На одном допросе, на котором Жолкевич винтил меня самым безжалостным образом, Котляревский спас меня от этого мучителя. Дело было вот в чем.
Перед моим арестом пришел в редакцию какой-то юноша. "Возьмете вы статью об Успенском из Парижа?" — спросил он меня.— "Возьмем, если подойдет", — ответил я. Вот и весь наш разговор. Затем дня через два пришла рукопись об Успенском (из-за границы) и при ней письмо, подписанное Тилло. Письмо не было именным и начиналось так: "Господин редактор!" — И сверху было приписано: "Н. В. Шелгуйову". Рукопись была от Тихомирова, и письмо тоже от него. И я отправил рукопись в типографию для набора на июньскую книжку. Но так как Жолкевич производил следствие "доскональное" и дорывался до корней (вероятно, надеясь получить полковника), то, кроме конторских книг, он вытребовал из типографии и все рукописи на июньскую книжку. (Жолкевич совсем очистил редакцию и контору: у него были все книжки "Дела" с 1881 года, все конторские и редакционные книги и все рукописи.) Было, впрочем, ясно, что в аресте рукописей на июньскую книжку был не без греха Паршеков (наш конторщик и секретарь). Паршекоз не был доносчиком, но его просто запугали. И из трусости он представил Жолкевичу и письмо Тилло. Допрос. "Рукопись об Успенском Тихомирова?" — спрашивает Жолкевич. "Нет, не Тихомирова", — отвечаю я.
— Ну полноте.
— Да ведь эта рукопись подписана Тилло.
— Но ведь она не Тилло, а Тихомирова.
— Чтобы я мог с точностью сказать, что рукопись Тихомирова, я должен иметь несомненные данные.

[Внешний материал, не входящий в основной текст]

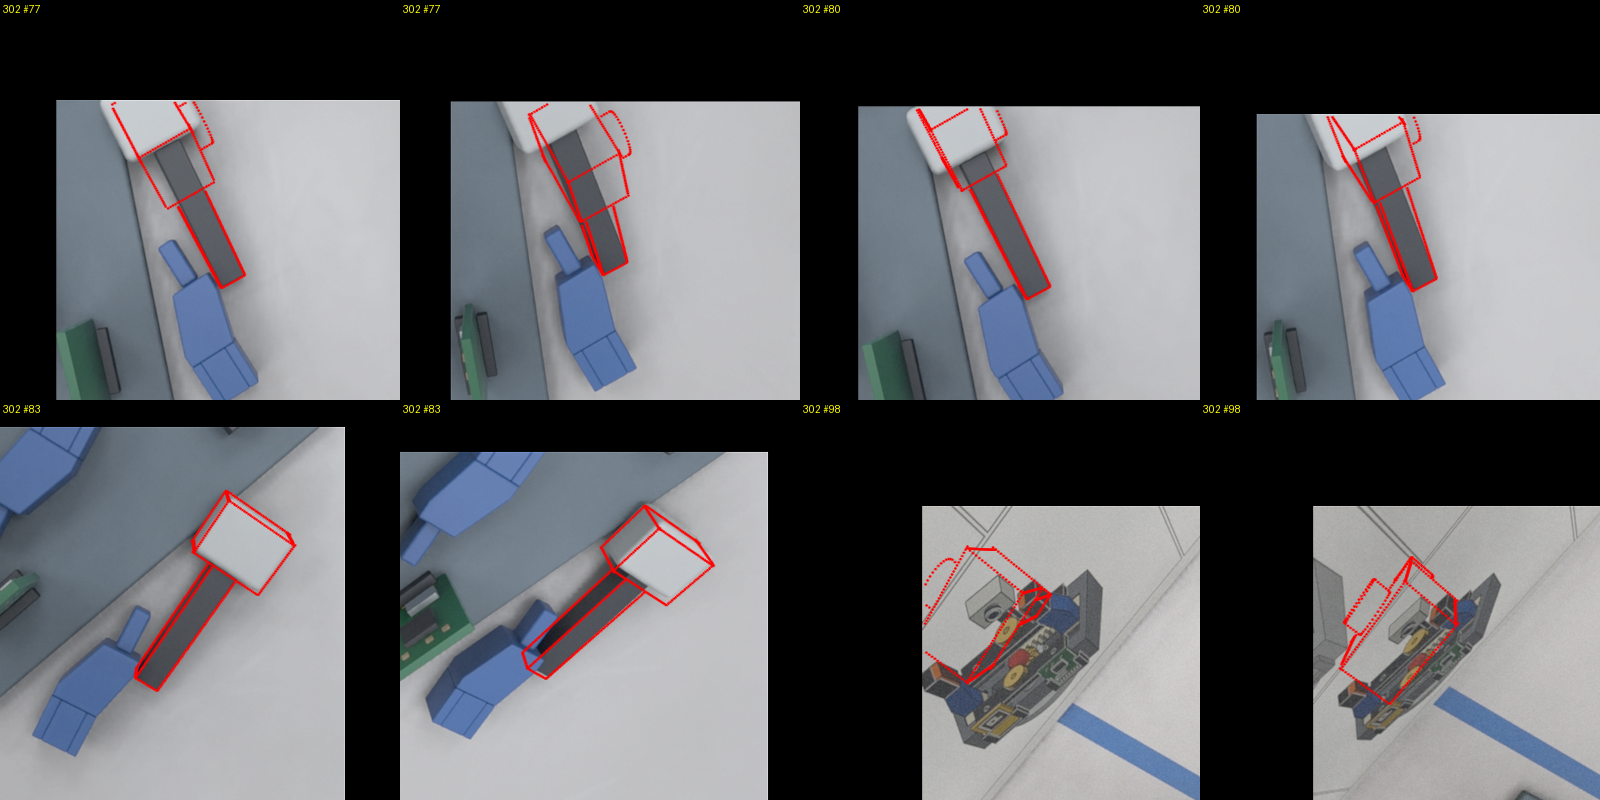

— Однако в письме говорится: "...ожидаемая редакцией статья".
— Действительно, эта фраза может возбуждать вопросы; но мне думается, что Тилло, или кто бы там ни был автор статьи, мог слышать, что статьи об Успенском ожидаются редакцией, но из этого еще ровно ничего не следует. Теперь об Успенском можно ожидать много статей, потому что выходит полное собрание его сочинений, мог написать эту статью и Тихомиров, и я все-таки не имею основания утверждать, что статья написана им. Все статьи Тихомиров писал своей рукой, письма тоже; а эта рукопись и письмо при ней написаны рукой мне незнакомой, и письмо подписано Тилло. Какое же я имею основание сказать, что рукопись Тихомирова?
— Ну да ведь вы настолько опытны, что можете сейчас же угадать по слогу.
— Не совсем так. Расскажу вам такой факт.
И я рассказал, как, находясь в Ницце, я одну статью в "Деле", подписанную "М. А.", принял за статью Антоновича, а она была написана Протопоповым.
— Все-таки невозможно, чтобы вы не догадались, что статья от Тихомирова...
Котляревский, присутствовавший при допросе, конечно, понимал, что мы с Жолкевичем говорим "на разных языках", и прекратил его допрос, заметив, что действительно у меня не было оснований считать статью об Успенском статьей непременно Тихомирова. Может быть, я и не совсем прав, приписывая заступничество и мягкость Котляревского либеральничанью. В Киеве при политических допросах он стяжал себе славу жестокого и беспощадного следователя и никаким либерализмом не отличался. Весьма вероятно, что со мной он держал себя иначе, потому что видел, как нелепо обвинение по 250 ст. Но, однако, думаю, что, и видя нелепость, Котляревский оказался бы последовательнее, если бы держал себя вполне официально, не высказывая своего неодобрения запрещению "Отечественных записок" и не делая намеков, что мой арест зависит не от него и не от Плеве (а от Толстого) и что мое заключение должно смягчить, как очистительная жертва, какого-то невидимого Аримана, который иначе не успокоится. Дело принимало такой вид, что Котляревский являлся моим защитником и спасал тем, что выдерживал меня в тюрьме. Впрочем, может быть и то, что Котляревский, человек литературного образования, производя следствие над литературным делом, старался и держать себя литературно.